The XX, “Islands”, in https://www.youtube.com/watch?v=PElhV8z7I60
Ou ir à piscina e levar a água de casa. Ou ir à feira popular e levar o cinto de segurança e o milho para fazer as pipocas, sem esquecer um recetáculo para o vasilhame não afear os arruamentos do lugar. Ou ir ao café e levar as cápsulas e, por que não?, até as chávenas, a colher e o açúcar. Ou andar de avião e ser obrigado a trazer as proteções que higienizam o lugar onde a cabeça assenta. Ou, já que Miguel Esteves Cardoso propõe levar comida confecionada em casa para o restaurante, também se pode levar o resto – talheres, copos e guardanapos, como dose mínima. Ou ir ao teatro com a predisposição para contracenar, sendo ao mesmo tempo intérprete e espetador da peça de teatro. Ou ter, como condição de acesso a uma livraria, começar e depois continuar a escrever um livro.
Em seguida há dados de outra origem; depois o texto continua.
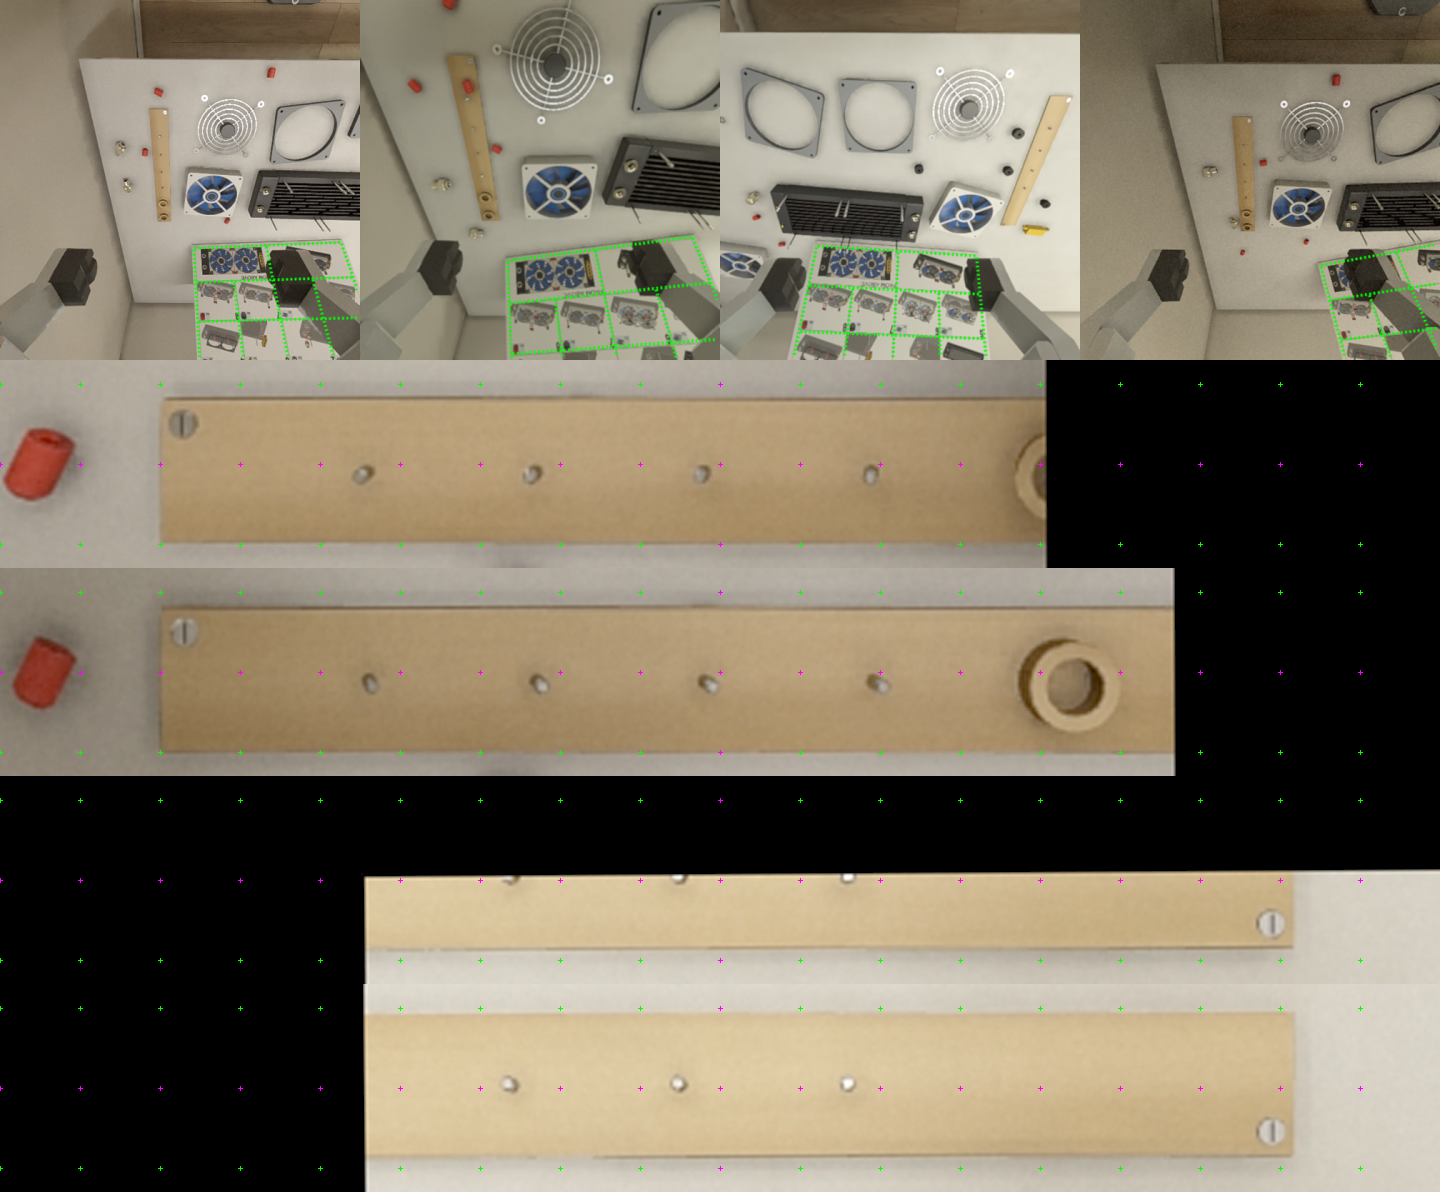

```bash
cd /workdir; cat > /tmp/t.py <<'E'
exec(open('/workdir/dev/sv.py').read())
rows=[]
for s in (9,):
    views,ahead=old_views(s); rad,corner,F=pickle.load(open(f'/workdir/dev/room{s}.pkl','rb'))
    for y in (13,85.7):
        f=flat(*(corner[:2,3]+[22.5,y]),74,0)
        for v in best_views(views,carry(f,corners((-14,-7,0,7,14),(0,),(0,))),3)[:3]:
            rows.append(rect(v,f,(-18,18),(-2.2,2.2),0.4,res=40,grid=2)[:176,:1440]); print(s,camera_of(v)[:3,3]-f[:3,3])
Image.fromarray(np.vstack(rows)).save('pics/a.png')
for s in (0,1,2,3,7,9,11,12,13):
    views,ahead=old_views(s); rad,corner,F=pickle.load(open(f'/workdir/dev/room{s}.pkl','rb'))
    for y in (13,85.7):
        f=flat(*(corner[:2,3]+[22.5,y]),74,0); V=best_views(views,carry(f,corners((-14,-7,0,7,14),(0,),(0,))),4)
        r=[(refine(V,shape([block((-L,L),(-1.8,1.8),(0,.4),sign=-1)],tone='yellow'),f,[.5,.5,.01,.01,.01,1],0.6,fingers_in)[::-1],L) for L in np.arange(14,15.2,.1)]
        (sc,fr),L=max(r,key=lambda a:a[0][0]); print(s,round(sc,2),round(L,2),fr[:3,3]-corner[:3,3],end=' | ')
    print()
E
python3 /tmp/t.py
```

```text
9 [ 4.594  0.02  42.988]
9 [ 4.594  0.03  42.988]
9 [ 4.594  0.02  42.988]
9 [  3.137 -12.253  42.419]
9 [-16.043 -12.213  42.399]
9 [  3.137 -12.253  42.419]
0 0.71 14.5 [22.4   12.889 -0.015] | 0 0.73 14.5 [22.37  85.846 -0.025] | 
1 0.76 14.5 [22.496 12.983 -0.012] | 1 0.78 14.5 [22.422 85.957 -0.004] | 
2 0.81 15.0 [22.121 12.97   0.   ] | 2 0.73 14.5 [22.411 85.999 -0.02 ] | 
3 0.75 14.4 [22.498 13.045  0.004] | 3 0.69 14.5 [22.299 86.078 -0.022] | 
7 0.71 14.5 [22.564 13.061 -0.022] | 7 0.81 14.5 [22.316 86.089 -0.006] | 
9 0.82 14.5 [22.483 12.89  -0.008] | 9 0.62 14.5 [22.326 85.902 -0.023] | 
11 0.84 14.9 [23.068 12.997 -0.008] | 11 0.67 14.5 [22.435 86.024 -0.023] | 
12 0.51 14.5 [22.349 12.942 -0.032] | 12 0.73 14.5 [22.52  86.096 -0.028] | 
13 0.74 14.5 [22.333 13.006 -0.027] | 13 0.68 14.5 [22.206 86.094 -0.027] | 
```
Ou ir a um combate de boxe e levar as luvas e a goteira que protege os dentes de um assalto mais violento do adversário, para o caso de ser arregimentado para o ringue.
Assim como assim, ele há empresas onde os trabalhadores levam o equipamento necessário de casa, e os titulares da empresa elogiam o gesto dos “colaboradores”, que na língua de trapos da gestão moderna seria sinónimo de um “empreendedorismo” louvável, quanto mais não seja pela poupança de recursos aos detentores do capital, que, desse modo, mais depressa substituem o BMW de serviço por outro mais moderno e “preformante”.
(Altura em que são devidas públicas desculpas por ter fundido, num só parágrafo, linguagem marxista e a língua de trapos da gestão moderna, numa dupla heresia que me expõe ao açoite público de uns e outros.)
Ou então, ainda, ir às aulas e dispensar o professor, pois qualquer avatar da inteligência artificial desempenha melhor a função. E, já agora, as universidades deviam assinar contratos-promessa com os estudantes, ajuramentando a entrega do diploma ao fim do período definido para o grau, sem que os estudantes tenham de fazer um único exame ou assistir a uma só aula. Para que depois saibamos que, numa audiência de trinta estudantes, nem um sabia o significado de “perenidade”, e mais assustados ficaram quando o lente informou, com indisfarçável deleite, que uma palavra sinónima é “imorredoiro”.
Tudo isto, ou a absurdidade refinada de Miguel Esteves Cardoso.